The article made a rudimentary narration of the facts. It focused on the reaction or the lack of reaction of the witnesses. It referred to a badly wounded woman who asked for help and the many people who ignored her cries. In fact, the article stated that one individual actually turned up the volume on their television set to avoid hearing the screams.

A dark street in New York City where the Genovese case may have ocurred.

Apathy and manipulation

Inspired by the Genovese case, two researchers published their theory of the diffusion of responsibility in 1968. They were Darley and Latane who established the idea of the bystander effect. Basically, this supports the premise that when there are many witnesses to a crime or violence, people are less likely to feel any sense of responsibility. Because of this, they’re less inclined to intervene.

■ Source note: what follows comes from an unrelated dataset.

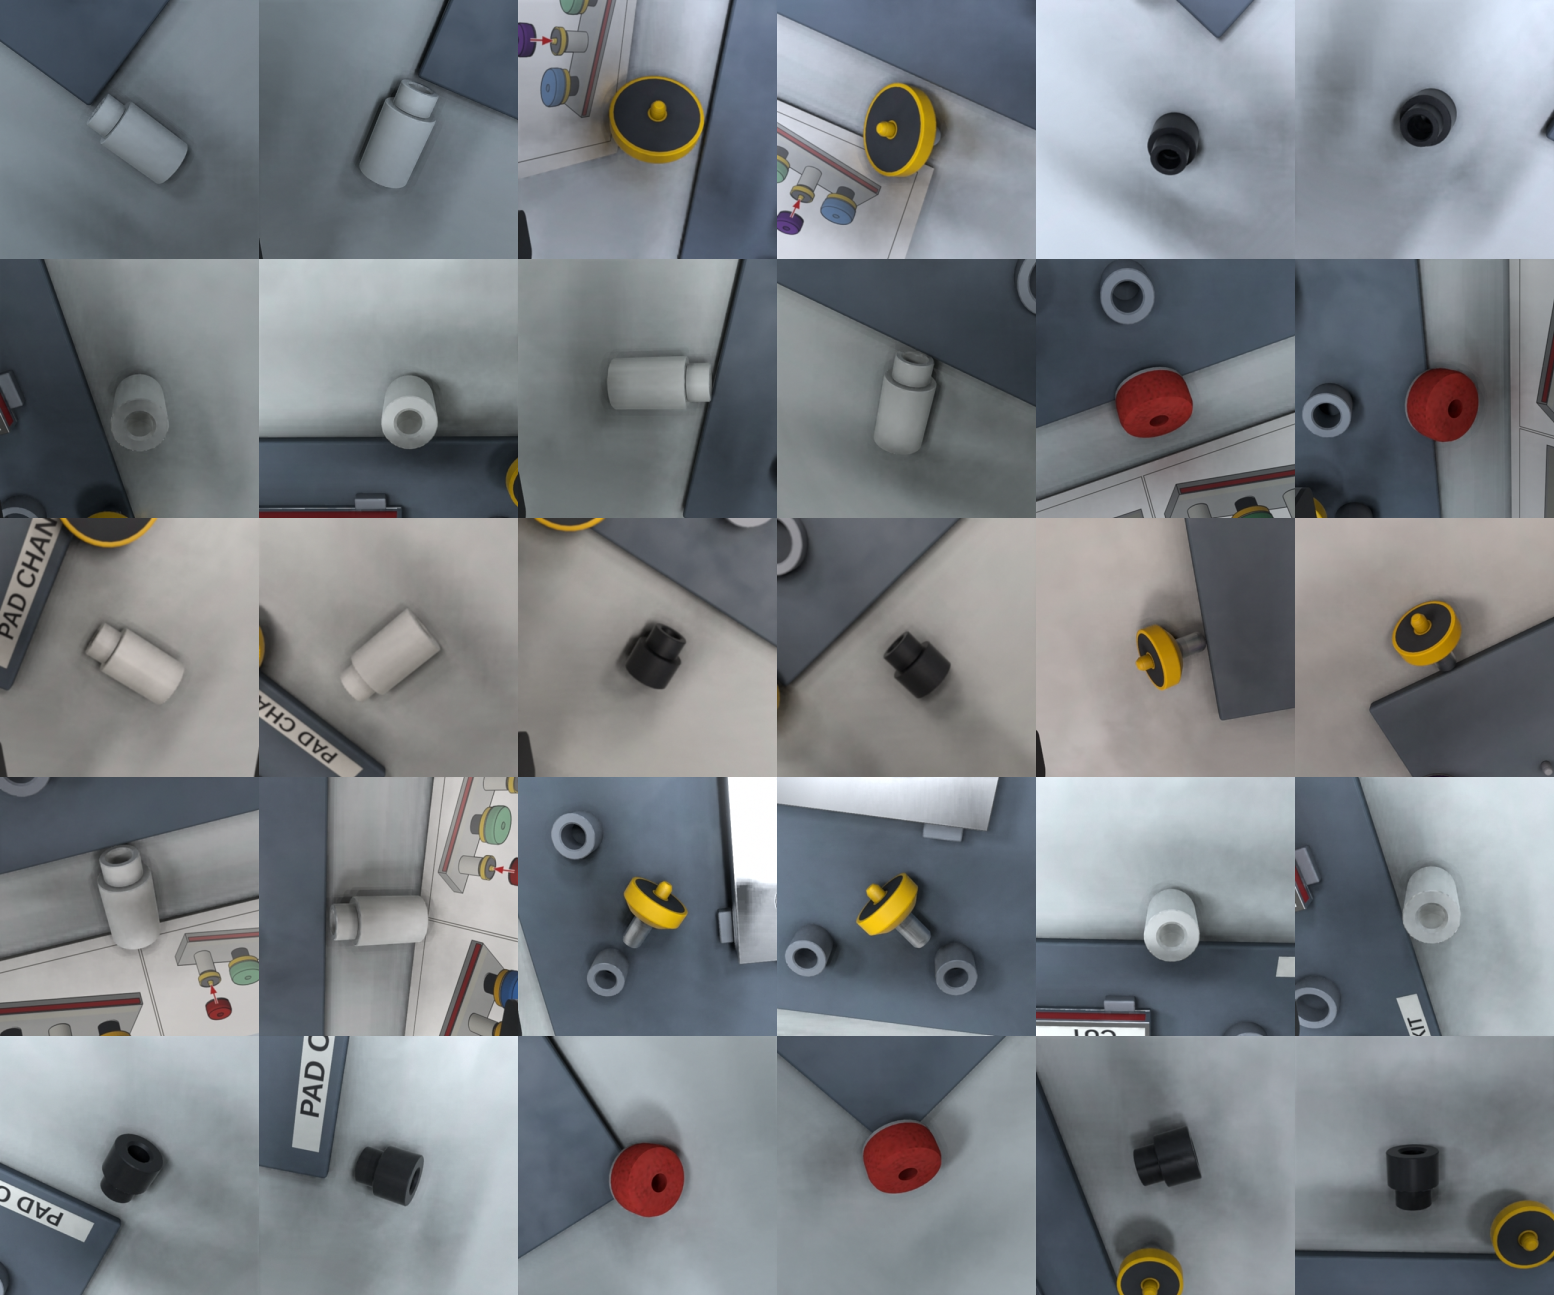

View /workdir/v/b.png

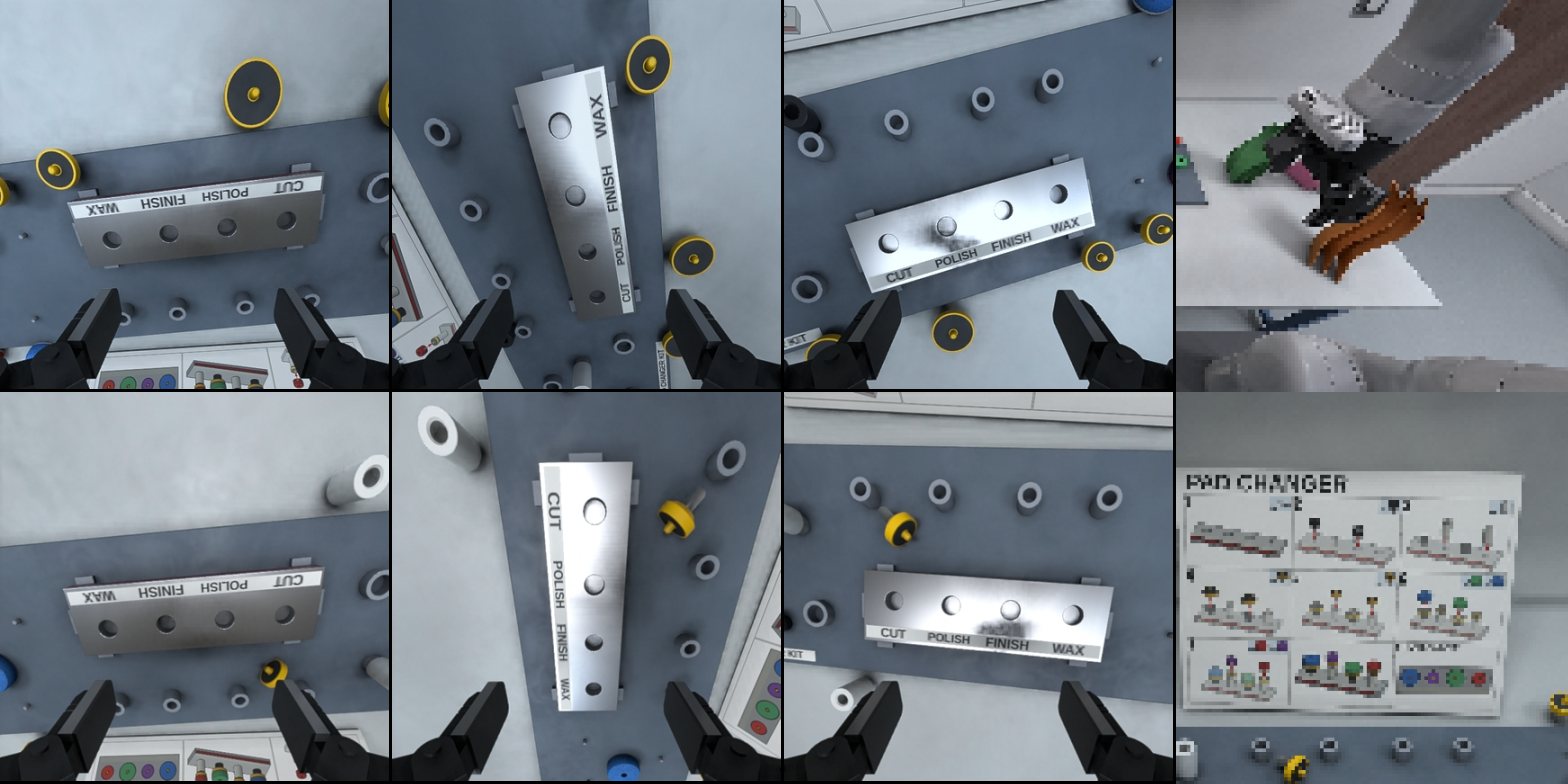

Generally speaking, the researchers pointed out that this is because as humans, we tend to act in such  a way that economizes our resources. In addition, many people tend to believe that among the witnesses, there’ll always be someone better equipped to help than them. They also want to avoid identifying with the victim and wish to “avoid problems”.

However, around 2014, experts discovered that the Ginsburg article contained many inaccuracies. First of all, there weren’t 38 witnesses, but probably only 12. Secondly, none of them had seen everything. In fact, the majority of them weren’t even aware that Catherine had been stabbed. Furthermore, almost all of them thought that the man was only hitting her and her life wasn’t in danger. According to the location of their homes, their versions are credible.

This brings us to the conclusion that big cities dehumanize us. Also, there’s a sector of the press that seeks to capitalize on violent news. They tend to focus on it in a  gory and deceiving way in order to generate a greater impact. As a result, they obtain a wider audience.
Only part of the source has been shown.